Abbiamo già analizzato l’importanza di una strategia strutturata per la gestione delle credenziali, attraverso strumenti come password manager, policy interne e formazione dei dipendenti.
Oggi il tema dell’autenticazione sicura si arricchisce di nuove tecnologie che meritano attenzione da parte delle imprese. Da un lato, cresce l’interesse per le passkey, un sistema che consente di eliminare la password tradizionale grazie all’uso della crittografia e dell’autenticazione biometrica. Dall’altro, grandi fornitori di servizi – come Google – stanno introducendo meccanismi di blocco automatico delle password deboli, con l’obiettivo di ridurre l’uso di credenziali facilmente attaccabili.
Questi cambiamenti aprono scenari rilevanti per le aziende: non solo in termini di sicurezza, ma anche in ottica di semplificazione della gestione degli accessi, riduzione dell’errore umano e miglioramento della compliance.
Le passkey rappresentano un’evoluzione nel modo in cui gli utenti – inclusi dipendenti e collaboratori – possono autenticarsi all’interno di applicazioni e piattaforme. Si tratta di credenziali digitali basate su crittografia a chiave pubblica, che sostituiscono la password con un sistema più sicuro e meno soggetto a errori o violazioni.

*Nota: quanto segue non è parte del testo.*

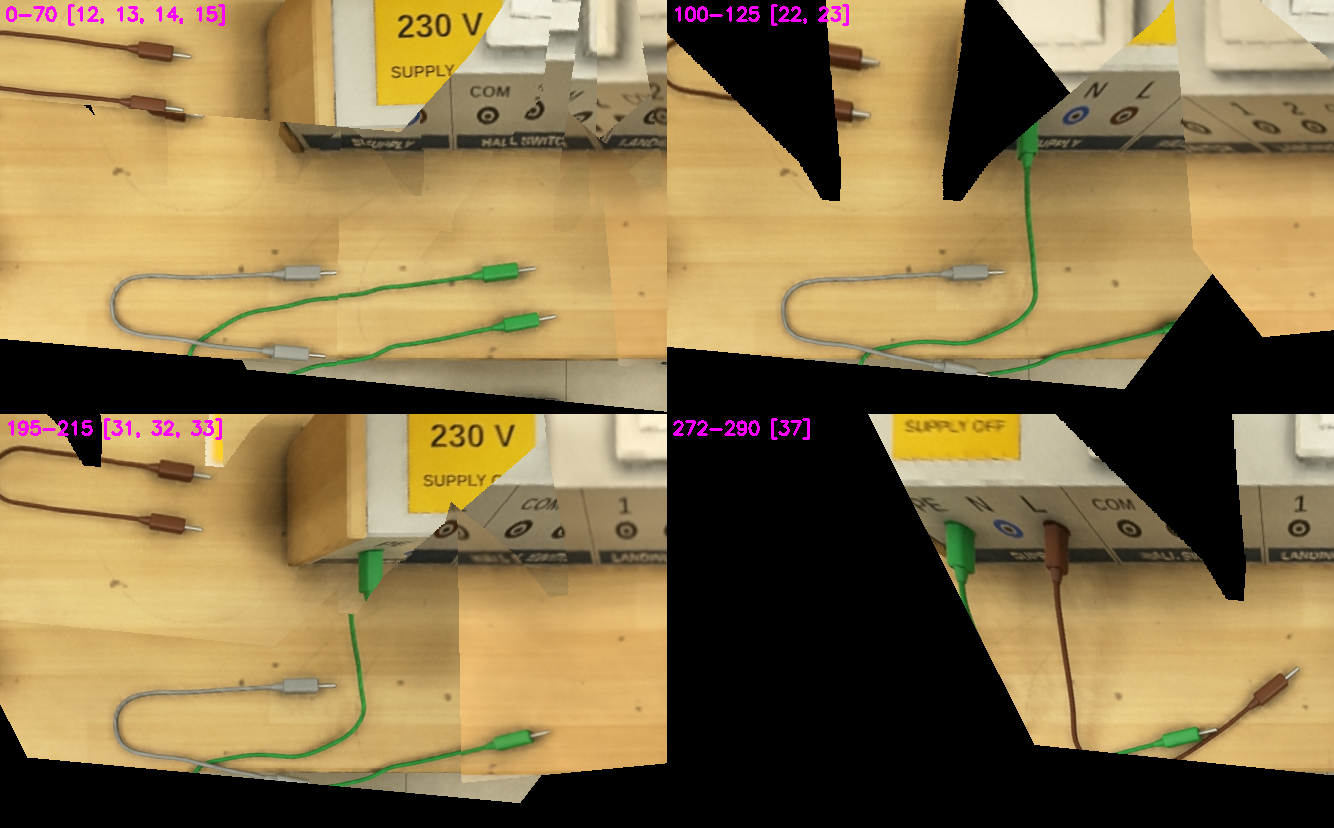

In pratica, quando un dipendente accede a un servizio aziendale con passkey, la verifica dell’identità avviene localmente sul dispositivo (tramite biometria o un PIN), senza che venga trasmessa o salvata una password sul server. La chiave privata resta sul dispositivo, mentre quella pubblica viene registrata nel sistema.
A livello aziendale, questo modello offre diversi vantaggi:
Apple, Google e Microsoft hanno già introdotto il supporto alle passkey nei rispettivi ecosistemi, con una roadmap condivisa tramite la FIDO Alliance. Questo rende più concreta la possibilità di utilizzare le passkey anche in ambito enterprise, sfruttando strumenti e dispositivi già presenti in azienda.
Tuttavia, la transizione richiede un’attenta pianificazione: compatibilità applicativa, formazione interna e politiche di backup sono elementi che vanno considerati prima dell’adozione su larga scala. In particolare, per aziende con team distribuiti o BYOD (Bring Your Own Device), la gestione cross-device delle passkey può richiedere soluzioni specifiche.

Parallelamente all’introduzione di nuovi sistemi di autenticazione, alcune piattaforme hanno cominciato a intervenire direttamente sul comportamento degli utenti. È il caso di Google, che sta implementando un sistema per bloccare la creazione di password deboli nei suoi strumenti, incluso Chrome e l’ambiente Android.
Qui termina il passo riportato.